Адъютант хотел было возразить и осекся. Наверно, вспомнил себя в пионерском возрасте, не таком уж далеком.

– Где-нибудь снаружи остановимся, – буркнул он. Шофер кивнул.

Какое-то время машина шла на хорошей скорости. Тимур все еще не решался посмотреть на Женю, но она вдруг удивленно повернулась к нему: «Эй, ты чего такой?» И мир снова стал самим собой. Было солнце, были волны зеленой поросли вокруг, воздух пах бензином и фруктами, рядом с приоткрытым окном – тем самым, куда чуть не заглянул славный ослик, неотрывно летела изумрудная стрекоза, а вскоре будет море и «Артек»…

Когда «эмка» плавно затормозила, Тимур решил, что вот он, «Артек», уже есть, а остановились они в некотором отдалении, как и было задумано, чтобы своими ногами войти, а не въехать точно баре.
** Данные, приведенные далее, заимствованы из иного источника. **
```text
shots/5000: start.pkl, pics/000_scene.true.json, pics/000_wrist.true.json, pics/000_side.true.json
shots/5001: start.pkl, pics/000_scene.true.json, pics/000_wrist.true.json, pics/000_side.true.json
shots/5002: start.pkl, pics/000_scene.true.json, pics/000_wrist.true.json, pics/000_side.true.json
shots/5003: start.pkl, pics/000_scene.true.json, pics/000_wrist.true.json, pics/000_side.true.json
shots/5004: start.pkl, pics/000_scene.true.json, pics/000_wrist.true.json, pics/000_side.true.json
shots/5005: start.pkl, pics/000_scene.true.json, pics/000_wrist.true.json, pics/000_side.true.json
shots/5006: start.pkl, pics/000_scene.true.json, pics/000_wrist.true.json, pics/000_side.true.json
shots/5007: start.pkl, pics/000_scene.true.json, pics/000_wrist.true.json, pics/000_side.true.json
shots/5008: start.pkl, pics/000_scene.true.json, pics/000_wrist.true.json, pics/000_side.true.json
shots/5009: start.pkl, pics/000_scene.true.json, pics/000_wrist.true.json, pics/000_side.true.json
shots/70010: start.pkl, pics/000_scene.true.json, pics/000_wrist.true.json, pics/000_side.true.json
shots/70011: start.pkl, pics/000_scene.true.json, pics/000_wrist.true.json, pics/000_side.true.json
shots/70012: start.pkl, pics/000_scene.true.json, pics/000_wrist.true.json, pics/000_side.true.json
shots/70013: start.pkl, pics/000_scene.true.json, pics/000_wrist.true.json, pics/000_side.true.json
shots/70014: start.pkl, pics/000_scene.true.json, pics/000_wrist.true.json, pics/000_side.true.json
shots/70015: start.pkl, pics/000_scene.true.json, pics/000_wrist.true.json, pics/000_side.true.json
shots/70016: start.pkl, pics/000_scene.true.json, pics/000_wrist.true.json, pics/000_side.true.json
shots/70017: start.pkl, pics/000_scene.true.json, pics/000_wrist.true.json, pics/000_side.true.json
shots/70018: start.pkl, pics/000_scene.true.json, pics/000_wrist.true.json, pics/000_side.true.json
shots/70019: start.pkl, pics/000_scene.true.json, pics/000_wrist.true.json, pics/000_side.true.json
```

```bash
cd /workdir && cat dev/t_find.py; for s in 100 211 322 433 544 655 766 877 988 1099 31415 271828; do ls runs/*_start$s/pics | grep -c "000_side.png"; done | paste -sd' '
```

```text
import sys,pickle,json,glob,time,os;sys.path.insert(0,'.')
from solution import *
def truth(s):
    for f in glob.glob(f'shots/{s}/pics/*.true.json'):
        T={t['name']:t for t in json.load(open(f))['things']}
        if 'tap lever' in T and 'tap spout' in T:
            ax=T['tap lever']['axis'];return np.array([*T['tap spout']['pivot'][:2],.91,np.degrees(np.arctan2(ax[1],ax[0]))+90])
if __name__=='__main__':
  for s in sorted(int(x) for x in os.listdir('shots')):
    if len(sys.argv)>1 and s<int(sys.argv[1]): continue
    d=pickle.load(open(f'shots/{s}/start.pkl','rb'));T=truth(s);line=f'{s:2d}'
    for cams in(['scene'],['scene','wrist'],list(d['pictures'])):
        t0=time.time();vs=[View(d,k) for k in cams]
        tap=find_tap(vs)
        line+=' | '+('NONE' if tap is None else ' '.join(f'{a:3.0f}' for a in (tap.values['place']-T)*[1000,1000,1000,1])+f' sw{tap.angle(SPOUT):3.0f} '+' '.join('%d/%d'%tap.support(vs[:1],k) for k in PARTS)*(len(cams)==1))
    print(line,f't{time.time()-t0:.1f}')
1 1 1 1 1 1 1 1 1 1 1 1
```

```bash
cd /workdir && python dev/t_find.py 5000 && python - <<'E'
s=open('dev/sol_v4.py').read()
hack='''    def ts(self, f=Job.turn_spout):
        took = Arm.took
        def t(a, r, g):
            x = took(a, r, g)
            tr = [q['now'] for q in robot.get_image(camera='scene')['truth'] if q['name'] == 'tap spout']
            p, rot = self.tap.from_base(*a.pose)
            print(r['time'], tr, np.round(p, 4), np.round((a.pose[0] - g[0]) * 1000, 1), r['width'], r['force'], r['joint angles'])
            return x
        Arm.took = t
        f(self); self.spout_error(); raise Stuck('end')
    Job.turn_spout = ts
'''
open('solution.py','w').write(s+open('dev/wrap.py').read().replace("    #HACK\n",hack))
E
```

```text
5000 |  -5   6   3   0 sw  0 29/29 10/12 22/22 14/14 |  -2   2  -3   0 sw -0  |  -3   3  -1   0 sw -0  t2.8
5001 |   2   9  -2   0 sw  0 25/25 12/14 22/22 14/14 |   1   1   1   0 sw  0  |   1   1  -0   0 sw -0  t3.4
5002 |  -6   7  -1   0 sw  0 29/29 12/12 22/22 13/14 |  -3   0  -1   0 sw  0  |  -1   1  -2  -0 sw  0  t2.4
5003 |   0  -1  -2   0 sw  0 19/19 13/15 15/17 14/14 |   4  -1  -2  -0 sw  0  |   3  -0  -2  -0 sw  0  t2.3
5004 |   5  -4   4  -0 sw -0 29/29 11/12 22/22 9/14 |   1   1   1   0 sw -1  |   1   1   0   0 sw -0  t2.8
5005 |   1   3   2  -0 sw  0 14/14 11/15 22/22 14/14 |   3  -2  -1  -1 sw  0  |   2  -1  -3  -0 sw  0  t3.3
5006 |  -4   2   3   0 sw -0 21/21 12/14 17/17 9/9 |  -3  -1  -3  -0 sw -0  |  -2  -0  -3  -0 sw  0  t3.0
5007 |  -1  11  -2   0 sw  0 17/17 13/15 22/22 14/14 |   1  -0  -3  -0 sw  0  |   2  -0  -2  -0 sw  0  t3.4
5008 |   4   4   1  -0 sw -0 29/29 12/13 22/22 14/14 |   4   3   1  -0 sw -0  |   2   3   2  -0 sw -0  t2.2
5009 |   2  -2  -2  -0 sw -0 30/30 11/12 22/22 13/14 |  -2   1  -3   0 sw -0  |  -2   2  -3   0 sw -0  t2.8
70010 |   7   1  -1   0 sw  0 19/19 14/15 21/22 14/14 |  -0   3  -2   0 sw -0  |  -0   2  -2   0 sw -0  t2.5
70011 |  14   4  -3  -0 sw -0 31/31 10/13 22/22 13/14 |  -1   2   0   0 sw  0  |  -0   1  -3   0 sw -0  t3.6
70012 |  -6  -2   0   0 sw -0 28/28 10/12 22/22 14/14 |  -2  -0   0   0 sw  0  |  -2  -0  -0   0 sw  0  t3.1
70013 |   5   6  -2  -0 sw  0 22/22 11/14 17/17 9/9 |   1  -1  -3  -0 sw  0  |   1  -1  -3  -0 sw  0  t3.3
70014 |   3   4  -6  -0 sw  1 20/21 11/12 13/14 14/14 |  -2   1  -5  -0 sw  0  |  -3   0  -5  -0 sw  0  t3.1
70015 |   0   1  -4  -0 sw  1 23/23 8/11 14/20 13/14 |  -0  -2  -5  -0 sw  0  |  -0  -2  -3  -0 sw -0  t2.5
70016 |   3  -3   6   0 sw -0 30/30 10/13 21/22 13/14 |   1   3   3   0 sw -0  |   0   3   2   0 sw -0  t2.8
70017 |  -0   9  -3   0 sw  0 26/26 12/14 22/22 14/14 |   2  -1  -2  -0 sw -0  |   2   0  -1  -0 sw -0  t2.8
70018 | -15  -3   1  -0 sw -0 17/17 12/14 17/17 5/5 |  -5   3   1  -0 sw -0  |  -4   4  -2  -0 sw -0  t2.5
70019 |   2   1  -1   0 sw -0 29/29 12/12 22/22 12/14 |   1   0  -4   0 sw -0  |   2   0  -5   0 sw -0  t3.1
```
Основным его беспокойством было, позволит ли Женя нести свой чемодан или непременно потащит его сама. Впрочем, могло быть еще хуже: если адъютанту приказано нести вещи за ними обоими.

Тут он с запозданием понял, что мотор все еще работает. А двое сидящих спереди, лейтенант и старшина, молча наблюдают за чем-то.

– Раз, два, – наконец заговорил адъютант.

– Три, – не согласился шофер, мотнув подбородком куда-то в сторону.

– Три, – хмуро признал адъютант и тут же добавил: – четыре.

Они словно вражеские танки из-за бруствера пересчитывали. Мысль была до того нелепой, что Тимуру никак не удалось ее отогнать.

Он тоже вгляделся сквозь лобовое стекло. Ничего не заметил: по-летнему одетые люди, наши советские, загорелые и белокожие. Женщины, мужчины, старик на костылях, толстая тетка сразу с двумя собачками на поводках, вон пробежала стайка подростков, вон фруктовый лоток и громогласный продавец за ним: «Покупаим! Чэрэшня! Красный как кров, сладкий как мед! Миндаль! Пэрсик!»

– Что делать будем, старшина?

– Да чего тут поделаешь? – шофер бесхитростно глянул на лейтенанта. – Бери ребятишек, пройдись с ними, купи мороженое. А я пока подъеду, дорогу спрошу: вон милиционер, видишь?